L’expansion fulgurante de « l’informel » est depuis au cœur de recherches multiples, autant sur l’habitat (S.A. Souiah après F. Tahraoui …), l’intégration ou la marginalisation vis-à-vis de l’emploi et de l’habitat, de groupes sociaux que sur les activités investies aussi par les économistes, les sociologues et les architectes (A. Henni, A. Prenant, Z. Boumaza…) 

L’informel permet d’assurer une double insertion (A. Prenant) : baisser le coût de la force de travail en attente d’une intervention souhaitée et appelée du capital productif international qui tarde à venir et élargir la transformation de la société en consommatrice conduisant ainsi à accélérer l’importation des biens de consommation et concurrencer ainsi une production nationale déjà bien diminuée. Les rapports qu’il entretient avec l’économie formelle sont constamment soulignés : pluriactivité des salariés mais aussi informalisation d’une partie des activités formelles pour soutenir la concurrence par le travail au noir ou, l’embauche contractuelle dans le secteur public.

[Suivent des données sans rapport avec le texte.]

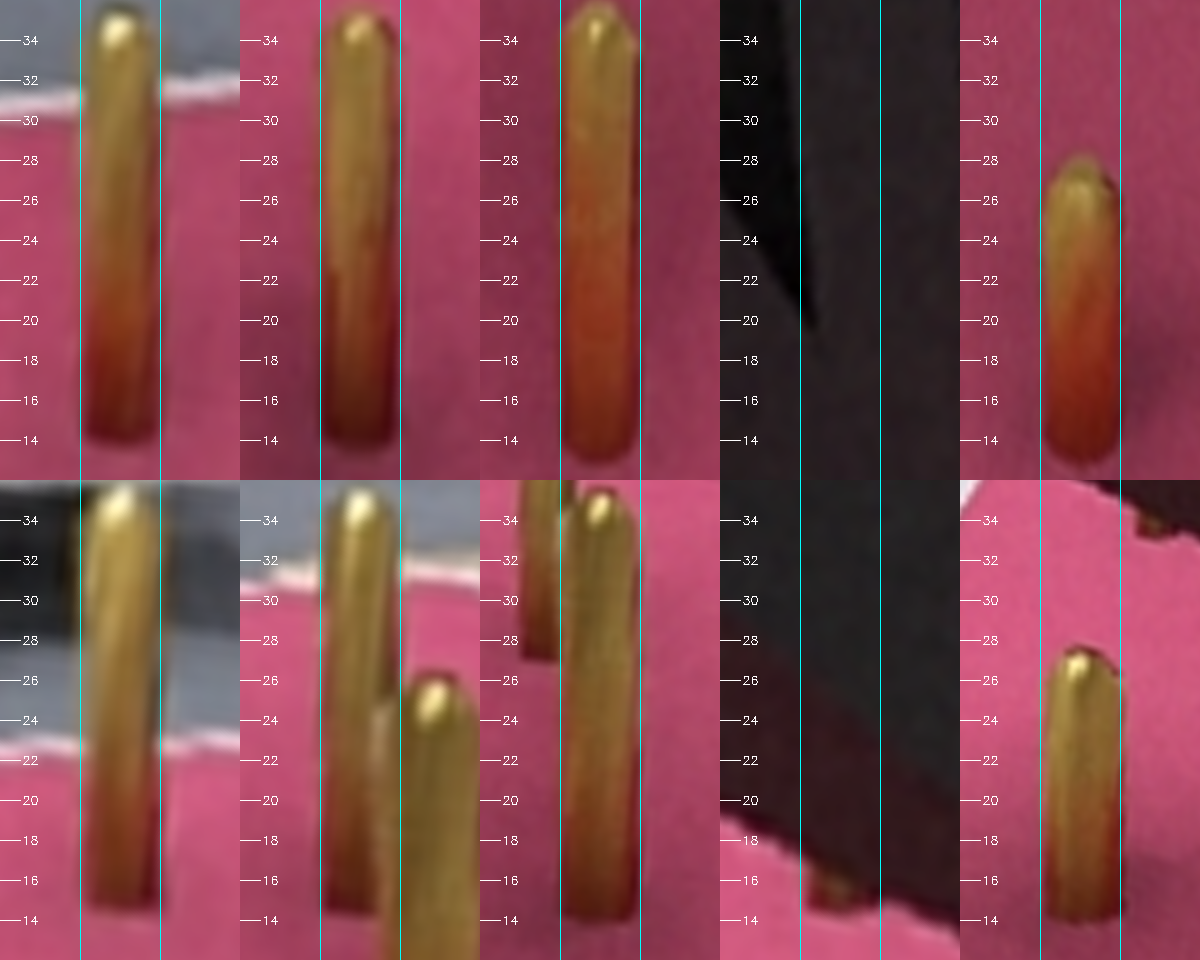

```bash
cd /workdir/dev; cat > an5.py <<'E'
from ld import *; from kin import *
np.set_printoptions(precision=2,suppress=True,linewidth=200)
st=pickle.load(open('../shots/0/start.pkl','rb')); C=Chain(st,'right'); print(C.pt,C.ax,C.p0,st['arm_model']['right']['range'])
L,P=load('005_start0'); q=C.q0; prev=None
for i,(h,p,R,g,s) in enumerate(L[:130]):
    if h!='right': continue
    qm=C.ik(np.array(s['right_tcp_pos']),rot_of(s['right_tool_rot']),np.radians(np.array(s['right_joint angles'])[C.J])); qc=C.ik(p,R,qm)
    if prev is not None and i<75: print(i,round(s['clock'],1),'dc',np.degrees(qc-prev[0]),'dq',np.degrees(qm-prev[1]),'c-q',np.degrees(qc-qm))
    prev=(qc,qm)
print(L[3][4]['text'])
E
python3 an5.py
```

Des sociologues et des géographes s’attèlent aujourd’hui comme naguère leurs collègues marocains et tunisiens à cerner les structures et l’organisation du commerce informel urbain, notamment dans les grandes villes où il semble plus massif à la mesure de la concentration des revenus. Ils cherchent à en comprendre les logiques de déploiement, à classer les modalités d’appropriation de l’espace urbain (Z. Boumaza, 1997, Ch. Louafi, 2002, M. Chabou, 2002...) C’est un champ en formation.

Conclusion

Cette rétrospective a essayé de montrer le lien entre d’un côté réalité géographique entendue comme combinaison entre milieu naturel, économie et société, et de l’autre production de savoir géographique. Si elle n’a pu rendre compte de toute la complexité de ce lien et a laissé dans l’ombre certains de ses aspects, elle n’en a pas moins souligné les grandes évolutions qui montrent le poids des mutations politiques dans la production de l’espace (toujours social), les difficultés de la recherche à en cerner les effets hors de toute polémique, mais aussi l’existence d’un véritable corpus de connaissances avec ses méthodes et ses présupposés théoriques dont il convient de compléter et de continuer la recension.

Les grandes thématiques actuelles de la recherche : habitat et villes, grands équipements, informel, tendent à être élargies aux petites agglomérations pour mieux saisir les effets apparemment paradoxaux de l’ouverture grandissante de l’économie nationale et du retour en force de l’interventionnisme de la puissance publique. Le thème de l’ouverture économique, émergent, est porteur en ce sens qu’il permet une appréhension multiscalaire de la restructuration des territoires.

 Note

[1] Ce cas est illustratif d’une forme d’urbanisation lisible aussi dans des centres encore plus petits comme Aïn Kebira, A., ou équivalents tels que Aïn Defla ou Oued Rhiou.